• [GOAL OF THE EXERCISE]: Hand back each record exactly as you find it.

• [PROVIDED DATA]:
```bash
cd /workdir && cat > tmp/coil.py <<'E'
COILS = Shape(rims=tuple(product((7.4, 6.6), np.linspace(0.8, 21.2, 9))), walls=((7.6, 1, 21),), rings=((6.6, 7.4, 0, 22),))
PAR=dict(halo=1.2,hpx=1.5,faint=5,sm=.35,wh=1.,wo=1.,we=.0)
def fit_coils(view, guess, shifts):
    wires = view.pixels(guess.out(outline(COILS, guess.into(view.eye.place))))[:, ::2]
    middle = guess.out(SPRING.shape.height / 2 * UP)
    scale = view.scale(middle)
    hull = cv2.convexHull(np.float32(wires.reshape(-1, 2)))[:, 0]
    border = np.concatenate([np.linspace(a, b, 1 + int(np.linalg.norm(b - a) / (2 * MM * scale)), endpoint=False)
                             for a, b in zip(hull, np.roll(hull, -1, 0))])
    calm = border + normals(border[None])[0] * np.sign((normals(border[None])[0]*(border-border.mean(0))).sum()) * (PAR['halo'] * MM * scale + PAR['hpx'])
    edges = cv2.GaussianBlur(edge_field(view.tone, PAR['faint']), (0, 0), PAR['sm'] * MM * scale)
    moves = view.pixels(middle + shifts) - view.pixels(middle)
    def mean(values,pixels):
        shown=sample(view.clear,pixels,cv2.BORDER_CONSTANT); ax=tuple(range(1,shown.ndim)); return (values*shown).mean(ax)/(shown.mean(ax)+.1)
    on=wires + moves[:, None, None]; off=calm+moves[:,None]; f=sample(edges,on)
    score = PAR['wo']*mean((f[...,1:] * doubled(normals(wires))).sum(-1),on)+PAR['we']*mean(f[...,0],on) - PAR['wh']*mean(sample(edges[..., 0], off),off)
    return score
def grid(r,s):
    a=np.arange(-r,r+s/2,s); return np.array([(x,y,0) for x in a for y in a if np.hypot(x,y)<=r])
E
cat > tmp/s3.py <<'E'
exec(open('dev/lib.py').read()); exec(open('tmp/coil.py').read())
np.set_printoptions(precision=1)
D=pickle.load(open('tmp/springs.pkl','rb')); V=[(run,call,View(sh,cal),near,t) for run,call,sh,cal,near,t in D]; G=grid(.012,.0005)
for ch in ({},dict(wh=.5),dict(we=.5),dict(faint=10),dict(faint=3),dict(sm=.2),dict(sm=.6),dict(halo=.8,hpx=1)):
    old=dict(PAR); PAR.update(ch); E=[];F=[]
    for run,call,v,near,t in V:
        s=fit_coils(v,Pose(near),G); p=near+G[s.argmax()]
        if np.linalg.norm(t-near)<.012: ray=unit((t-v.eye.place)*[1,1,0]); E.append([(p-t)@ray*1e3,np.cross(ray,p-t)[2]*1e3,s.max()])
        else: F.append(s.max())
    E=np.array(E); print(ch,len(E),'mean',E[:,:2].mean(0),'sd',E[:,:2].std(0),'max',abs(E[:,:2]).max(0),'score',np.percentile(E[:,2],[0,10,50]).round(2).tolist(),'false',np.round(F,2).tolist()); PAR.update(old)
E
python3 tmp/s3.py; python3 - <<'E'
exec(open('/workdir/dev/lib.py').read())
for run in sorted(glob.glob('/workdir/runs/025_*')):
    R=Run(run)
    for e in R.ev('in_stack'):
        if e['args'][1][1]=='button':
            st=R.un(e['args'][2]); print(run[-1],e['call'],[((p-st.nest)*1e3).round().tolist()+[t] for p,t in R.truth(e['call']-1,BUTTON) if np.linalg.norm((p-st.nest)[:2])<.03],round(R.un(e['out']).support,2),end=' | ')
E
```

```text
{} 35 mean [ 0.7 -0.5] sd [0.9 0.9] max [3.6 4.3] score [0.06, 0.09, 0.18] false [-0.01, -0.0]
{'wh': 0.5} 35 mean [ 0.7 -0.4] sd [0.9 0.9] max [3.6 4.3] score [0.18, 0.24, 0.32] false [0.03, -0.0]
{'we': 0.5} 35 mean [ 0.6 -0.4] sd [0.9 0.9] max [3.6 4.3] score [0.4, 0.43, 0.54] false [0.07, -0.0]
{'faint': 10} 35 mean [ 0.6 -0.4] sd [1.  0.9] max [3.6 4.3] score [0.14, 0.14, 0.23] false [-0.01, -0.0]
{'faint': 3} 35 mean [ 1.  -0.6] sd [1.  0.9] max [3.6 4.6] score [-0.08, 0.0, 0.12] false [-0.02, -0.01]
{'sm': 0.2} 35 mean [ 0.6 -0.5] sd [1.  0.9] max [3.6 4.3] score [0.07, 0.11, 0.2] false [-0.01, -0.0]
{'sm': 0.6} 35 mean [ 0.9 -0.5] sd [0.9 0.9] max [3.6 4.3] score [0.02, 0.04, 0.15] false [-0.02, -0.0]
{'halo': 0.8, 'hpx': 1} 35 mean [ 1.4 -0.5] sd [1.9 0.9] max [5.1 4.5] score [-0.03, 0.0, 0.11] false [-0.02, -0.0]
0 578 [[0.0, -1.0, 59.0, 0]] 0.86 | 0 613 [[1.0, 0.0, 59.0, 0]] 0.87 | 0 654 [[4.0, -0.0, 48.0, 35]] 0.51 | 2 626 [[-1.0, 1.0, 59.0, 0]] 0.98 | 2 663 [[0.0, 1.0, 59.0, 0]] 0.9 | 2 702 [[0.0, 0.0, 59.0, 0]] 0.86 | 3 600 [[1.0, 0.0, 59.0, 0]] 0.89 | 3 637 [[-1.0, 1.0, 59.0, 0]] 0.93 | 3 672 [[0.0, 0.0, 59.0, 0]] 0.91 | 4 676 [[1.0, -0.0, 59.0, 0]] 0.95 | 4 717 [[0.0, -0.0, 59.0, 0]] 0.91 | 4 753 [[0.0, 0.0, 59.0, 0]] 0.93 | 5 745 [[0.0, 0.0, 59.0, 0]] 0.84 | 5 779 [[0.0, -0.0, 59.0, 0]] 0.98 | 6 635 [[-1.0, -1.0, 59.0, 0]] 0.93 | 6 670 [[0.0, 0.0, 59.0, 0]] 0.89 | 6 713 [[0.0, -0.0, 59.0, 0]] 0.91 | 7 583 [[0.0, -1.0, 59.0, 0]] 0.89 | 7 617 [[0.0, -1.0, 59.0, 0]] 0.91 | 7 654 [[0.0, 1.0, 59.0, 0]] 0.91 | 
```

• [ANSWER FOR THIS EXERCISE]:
```bash
cd /workdir && cat > tmp/coil.py <<'E'
COILS = Shape(rims=tuple(product((7.4, 6.6), np.linspace(0.8, 21.2, 9))), walls=((7.6, 1, 21),), rings=((6.6, 7.4, 0, 22),))
PAR=dict(halo=1.2,hpx=1.5,faint=5,sm=.35,wh=1.,wo=1.,we=.0)
def fit_coils(view, guess, shifts):
    wires = view.pixels(guess.out(outline(COILS, guess.into(view.eye.place))))[:, ::2]
    middle = guess.out(SPRING.shape.height / 2 * UP)
    scale = view.scale(middle)
    hull = cv2.convexHull(np.float32(wires.reshape(-1, 2)))[:, 0]
    border = np.concatenate([np.linspace(a, b, 1 + int(np.linalg.norm(b - a) / (2 * MM * scale)), endpoint=False)
                             for a, b in zip(hull, np.roll(hull, -1, 0))])
    calm = border + normals(border[None])[0] * np.sign((normals(border[None])[0]*(border-border.mean(0))).sum()) * (PAR['halo'] * MM * scale + PAR['hpx'])
    edges = cv2.GaussianBlur(edge_field(view.tone, PAR['faint']), (0, 0), PAR['sm'] * MM * scale)
    moves = view.pixels(middle + shifts) - view.pixels(middle)
    def mean(values,pixels):
        shown=sample(view.clear,pixels,cv2.BORDER_CONSTANT); ax=tuple(range(1,shown.ndim)); return (values*shown).mean(ax)/(shown.mean(ax)+.1)
    on=wires + moves[:, None, None]; off=calm+moves[:,None]; f=sample(edges,on)
    score = PAR['wo']*mean((f[...,1:] * doubled(normals(wires))).sum(-1),on)+PAR['we']*mean(f[...,0],on) - PAR['wh']*mean(sample(edges[..., 0], off),off)
    return score
def grid(r,s):
    a=np.arange(-r,r+s/2,s); return np.array([(x,y,0) for x in a for y in a if np.hypot(x,y)<=r])
E
cat > tmp/s3.py <<'E'
exec(open('dev/lib.py').read()); exec(open('tmp/coil.py').read())
np.set_printoptions(precision=1)
D=pickle.load(open('tmp/springs.pkl','rb')); V=[(run,call,View(sh,cal),near,t) for run,call,sh,cal,near,t in D]; G=grid(.012,.0005)
for ch in ({},dict(wh=.5),dict(we=.5),dict(faint=10),dict(faint=3),dict(sm=.2),dict(sm=.6),dict(halo=.8,hpx=1)):
    old=dict(PAR); PAR.update(ch); E=[];F=[]
    for run,call,v,near,t in V:
        s=fit_coils(v,Pose(near),G); p=near+G[s.argmax()]
        if np.linalg.norm(t-near)<.012: ray=unit((t-v.eye.place)*[1,1,0]); E.append([(p-t)@ray*1e3,np.cross(ray,p-t)[2]*1e3,s.max()])
        else: F.append(s.max())
    E=np.array(E); print(ch,len(E),'mean',E[:,:2].mean(0),'sd',E[:,:2].std(0),'max',abs(E[:,:2]).max(0),'score',np.percentile(E[:,2],[0,10,50]).round(2).tolist(),'false',np.round(F,2).tolist()); PAR.update(old)
E
python3 tmp/s3.py; python3 - <<'E'
exec(open('/workdir/dev/lib.py').read())
for run in sorted(glob.glob('/workdir/runs/025_*')):
    R=Run(run)
    for e in R.ev('in_stack'):
        if e['args'][1][1]=='button':
            st=R.un(e['args'][2]); print(run[-1],e['call'],[((p-st.nest)*1e3).round().tolist()+[t] for p,t in R.truth(e['call']-1,BUTTON) if np.linalg.norm((p-st.nest)[:2])<.03],round(R.un(e['out']).support,2),end=' | ')
E
```

```text
{} 35 mean [ 0.7 -0.5] sd [0.9 0.9] max [3.6 4.3] score [0.06, 0.09, 0.18] false [-0.01, -0.0]
{'wh': 0.5} 35 mean [ 0.7 -0.4] sd [0.9 0.9] max [3.6 4.3] score [0.18, 0.24, 0.32] false [0.03, -0.0]
{'we': 0.5} 35 mean [ 0.6 -0.4] sd [0.9 0.9] max [3.6 4.3] score [0.4, 0.43, 0.54] false [0.07, -0.0]
{'faint': 10} 35 mean [ 0.6 -0.4] sd [1.  0.9] max [3.6 4.3] score [0.14, 0.14, 0.23] false [-0.01, -0.0]
{'faint': 3} 35 mean [ 1.  -0.6] sd [1.  0.9] max [3.6 4.6] score [-0.08, 0.0, 0.12] false [-0.02, -0.01]
{'sm': 0.2} 35 mean [ 0.6 -0.5] sd [1.  0.9] max [3.6 4.3] score [0.07, 0.11, 0.2] false [-0.01, -0.0]
{'sm': 0.6} 35 mean [ 0.9 -0.5] sd [0.9 0.9] max [3.6 4.3] score [0.02, 0.04, 0.15] false [-0.02, -0.0]
{'halo': 0.8, 'hpx': 1} 35 mean [ 1.4 -0.5] sd [1.9 0.9] max [5.1 4.5] score [-0.03, 0.0, 0.11] false [-0.02, -0.0]
0 578 [[0.0, -1.0, 59.0, 0]] 0.86 | 0 613 [[1.0, 0.0, 59.0, 0]] 0.87 | 0 654 [[4.0, -0.0, 48.0, 35]] 0.51 | 2 626 [[-1.0, 1.0, 59.0, 0]] 0.98 | 2 663 [[0.0, 1.0, 59.0, 0]] 0.9 | 2 702 [[0.0, 0.0, 59.0, 0]] 0.86 | 3 600 [[1.0, 0.0, 59.0, 0]] 0.89 | 3 637 [[-1.0, 1.0, 59.0, 0]] 0.93 | 3 672 [[0.0, 0.0, 59.0, 0]] 0.91 | 4 676 [[1.0, -0.0, 59.0, 0]] 0.95 | 4 717 [[0.0, -0.0, 59.0, 0]] 0.91 | 4 753 [[0.0, 0.0, 59.0, 0]] 0.93 | 5 745 [[0.0, 0.0, 59.0, 0]] 0.84 | 5 779 [[0.0, -0.0, 59.0, 0]] 0.98 | 6 635 [[-1.0, -1.0, 59.0, 0]] 0.93 | 6 670 [[0.0, 0.0, 59.0, 0]] 0.89 | 6 713 [[0.0, -0.0, 59.0, 0]] 0.91 | 7 583 [[0.0, -1.0, 59.0, 0]] 0.89 | 7 617 [[0.0, -1.0, 59.0, 0]] 0.91 | 7 654 [[0.0, 1.0, 59.0, 0]] 0.91 | 
```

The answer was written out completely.